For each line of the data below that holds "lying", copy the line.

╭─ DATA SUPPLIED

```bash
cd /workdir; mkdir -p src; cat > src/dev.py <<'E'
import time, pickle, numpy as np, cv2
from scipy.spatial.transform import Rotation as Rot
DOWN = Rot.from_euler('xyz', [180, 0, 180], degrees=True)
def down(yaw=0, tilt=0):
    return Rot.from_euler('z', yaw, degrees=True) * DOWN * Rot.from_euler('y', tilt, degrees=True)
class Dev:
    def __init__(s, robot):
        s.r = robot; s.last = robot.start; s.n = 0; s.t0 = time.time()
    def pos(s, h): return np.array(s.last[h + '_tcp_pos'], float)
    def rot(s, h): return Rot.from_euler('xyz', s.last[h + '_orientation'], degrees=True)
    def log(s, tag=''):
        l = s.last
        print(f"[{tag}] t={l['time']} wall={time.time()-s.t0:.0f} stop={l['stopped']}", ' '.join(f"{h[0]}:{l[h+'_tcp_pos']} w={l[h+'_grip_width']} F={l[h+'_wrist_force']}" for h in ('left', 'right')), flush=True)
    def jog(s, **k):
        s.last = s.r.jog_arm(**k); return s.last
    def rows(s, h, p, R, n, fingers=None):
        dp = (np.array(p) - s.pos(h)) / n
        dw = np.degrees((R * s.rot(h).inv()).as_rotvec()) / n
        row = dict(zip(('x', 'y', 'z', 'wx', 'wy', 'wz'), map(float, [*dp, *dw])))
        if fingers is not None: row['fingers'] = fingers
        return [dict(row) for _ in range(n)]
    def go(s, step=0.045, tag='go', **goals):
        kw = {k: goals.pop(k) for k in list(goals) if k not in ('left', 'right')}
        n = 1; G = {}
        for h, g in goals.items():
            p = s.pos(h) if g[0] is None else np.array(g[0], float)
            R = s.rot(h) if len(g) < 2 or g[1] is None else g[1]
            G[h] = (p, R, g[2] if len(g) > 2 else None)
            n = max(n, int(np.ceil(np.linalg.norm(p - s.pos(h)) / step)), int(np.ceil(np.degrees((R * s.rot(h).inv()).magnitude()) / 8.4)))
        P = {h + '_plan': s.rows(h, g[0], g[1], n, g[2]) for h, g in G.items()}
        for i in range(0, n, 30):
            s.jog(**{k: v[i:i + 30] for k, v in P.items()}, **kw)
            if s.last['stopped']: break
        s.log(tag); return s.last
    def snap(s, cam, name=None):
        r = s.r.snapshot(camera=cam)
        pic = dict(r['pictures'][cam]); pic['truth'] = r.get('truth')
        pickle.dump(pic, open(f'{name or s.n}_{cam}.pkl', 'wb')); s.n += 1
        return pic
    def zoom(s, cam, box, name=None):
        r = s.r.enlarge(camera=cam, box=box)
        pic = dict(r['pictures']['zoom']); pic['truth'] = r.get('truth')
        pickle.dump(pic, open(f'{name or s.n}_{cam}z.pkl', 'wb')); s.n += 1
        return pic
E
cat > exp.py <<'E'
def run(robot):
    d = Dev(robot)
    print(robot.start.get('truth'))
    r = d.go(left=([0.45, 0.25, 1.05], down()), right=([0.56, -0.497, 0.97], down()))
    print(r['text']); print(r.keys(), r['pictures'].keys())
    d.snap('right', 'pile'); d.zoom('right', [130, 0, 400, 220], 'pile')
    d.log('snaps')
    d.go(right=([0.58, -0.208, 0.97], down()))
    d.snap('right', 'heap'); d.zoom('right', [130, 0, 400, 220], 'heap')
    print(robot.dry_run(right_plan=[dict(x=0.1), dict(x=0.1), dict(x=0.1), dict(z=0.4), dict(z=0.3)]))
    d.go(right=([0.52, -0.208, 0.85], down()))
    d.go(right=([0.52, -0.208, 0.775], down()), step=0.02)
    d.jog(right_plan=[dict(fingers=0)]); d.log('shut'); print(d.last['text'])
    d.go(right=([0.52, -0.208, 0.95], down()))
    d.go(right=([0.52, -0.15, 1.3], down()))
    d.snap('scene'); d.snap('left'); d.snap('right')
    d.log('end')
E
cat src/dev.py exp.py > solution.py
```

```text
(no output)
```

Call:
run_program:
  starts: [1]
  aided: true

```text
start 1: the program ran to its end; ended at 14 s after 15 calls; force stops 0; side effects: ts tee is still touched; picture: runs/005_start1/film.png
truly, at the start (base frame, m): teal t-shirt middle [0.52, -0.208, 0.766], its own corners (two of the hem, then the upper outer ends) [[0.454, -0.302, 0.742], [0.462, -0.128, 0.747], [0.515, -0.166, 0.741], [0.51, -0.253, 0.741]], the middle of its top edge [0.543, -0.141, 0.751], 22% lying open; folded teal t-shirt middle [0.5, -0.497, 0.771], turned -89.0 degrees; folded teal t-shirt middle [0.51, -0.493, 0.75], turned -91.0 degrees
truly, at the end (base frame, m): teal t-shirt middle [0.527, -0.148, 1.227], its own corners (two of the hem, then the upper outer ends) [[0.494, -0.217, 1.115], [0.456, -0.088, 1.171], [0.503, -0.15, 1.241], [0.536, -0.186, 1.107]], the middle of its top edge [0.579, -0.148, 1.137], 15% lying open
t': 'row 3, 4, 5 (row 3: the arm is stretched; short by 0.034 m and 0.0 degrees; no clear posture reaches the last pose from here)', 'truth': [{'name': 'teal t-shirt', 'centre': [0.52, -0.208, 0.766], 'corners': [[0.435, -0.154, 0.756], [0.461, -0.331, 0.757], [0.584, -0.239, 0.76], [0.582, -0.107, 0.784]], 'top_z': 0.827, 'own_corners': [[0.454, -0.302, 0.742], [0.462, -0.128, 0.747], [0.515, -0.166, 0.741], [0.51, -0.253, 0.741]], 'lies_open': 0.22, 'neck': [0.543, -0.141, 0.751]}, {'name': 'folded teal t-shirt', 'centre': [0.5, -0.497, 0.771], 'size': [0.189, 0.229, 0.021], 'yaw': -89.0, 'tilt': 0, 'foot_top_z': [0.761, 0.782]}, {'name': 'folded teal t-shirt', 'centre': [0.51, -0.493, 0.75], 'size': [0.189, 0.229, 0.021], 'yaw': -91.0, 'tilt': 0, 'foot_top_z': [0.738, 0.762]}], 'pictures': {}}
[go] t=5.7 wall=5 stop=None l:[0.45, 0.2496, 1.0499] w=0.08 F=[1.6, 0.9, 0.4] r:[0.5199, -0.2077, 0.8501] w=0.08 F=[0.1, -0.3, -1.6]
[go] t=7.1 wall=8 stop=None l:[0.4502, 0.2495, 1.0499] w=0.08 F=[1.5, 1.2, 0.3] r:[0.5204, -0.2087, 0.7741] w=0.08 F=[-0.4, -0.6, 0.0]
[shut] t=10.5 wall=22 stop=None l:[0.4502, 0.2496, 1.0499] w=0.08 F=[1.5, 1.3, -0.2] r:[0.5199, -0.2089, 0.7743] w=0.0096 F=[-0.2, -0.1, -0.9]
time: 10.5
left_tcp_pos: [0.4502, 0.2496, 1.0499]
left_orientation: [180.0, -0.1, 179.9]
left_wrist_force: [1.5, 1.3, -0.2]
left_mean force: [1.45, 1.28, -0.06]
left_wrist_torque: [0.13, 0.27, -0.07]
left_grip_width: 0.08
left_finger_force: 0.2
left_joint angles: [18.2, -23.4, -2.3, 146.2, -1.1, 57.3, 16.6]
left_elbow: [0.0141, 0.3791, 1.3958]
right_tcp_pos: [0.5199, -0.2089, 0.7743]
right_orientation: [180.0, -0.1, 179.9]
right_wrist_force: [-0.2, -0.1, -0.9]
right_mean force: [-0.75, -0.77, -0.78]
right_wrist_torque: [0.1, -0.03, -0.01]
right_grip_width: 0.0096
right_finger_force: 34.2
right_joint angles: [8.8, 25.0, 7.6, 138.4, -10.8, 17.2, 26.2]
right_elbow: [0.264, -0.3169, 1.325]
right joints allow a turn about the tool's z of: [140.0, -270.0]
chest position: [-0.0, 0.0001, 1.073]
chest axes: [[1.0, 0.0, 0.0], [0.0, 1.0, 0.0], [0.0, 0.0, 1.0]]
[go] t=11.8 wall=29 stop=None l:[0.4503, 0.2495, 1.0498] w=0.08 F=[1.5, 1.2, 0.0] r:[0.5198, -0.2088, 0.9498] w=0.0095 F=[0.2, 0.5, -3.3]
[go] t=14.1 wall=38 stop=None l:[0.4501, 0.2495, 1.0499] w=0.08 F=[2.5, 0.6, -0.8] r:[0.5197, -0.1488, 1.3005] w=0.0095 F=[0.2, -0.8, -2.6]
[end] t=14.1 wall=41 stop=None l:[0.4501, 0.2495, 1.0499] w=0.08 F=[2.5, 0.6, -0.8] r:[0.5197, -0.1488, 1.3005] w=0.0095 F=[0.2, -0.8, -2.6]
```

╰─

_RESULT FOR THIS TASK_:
truly, at the start (base frame, m): teal t-shirt middle [0.52, -0.208, 0.766], its own corners (two of the hem, then the upper outer ends) [[0.454, -0.302, 0.742], [0.462, -0.128, 0.747], [0.515, -0.166, 0.741], [0.51, -0.253, 0.741]], the middle of its top edge [0.543, -0.141, 0.751], 22% lying open; folded teal t-shirt middle [0.5, -0.497, 0.771], turned -89.0 degrees; folded teal t-shirt middle [0.51, -0.493, 0.75], turned -91.0 degrees
truly, at the end (base frame, m): teal t-shirt middle [0.527, -0.148, 1.227], its own corners (two of the hem, then the upper outer ends) [[0.494, -0.217, 1.115], [0.456, -0.088, 1.171], [0.503, -0.15, 1.241], [0.536, -0.186, 1.107]], the middle of its top edge [0.579, -0.148, 1.137], 15% lying open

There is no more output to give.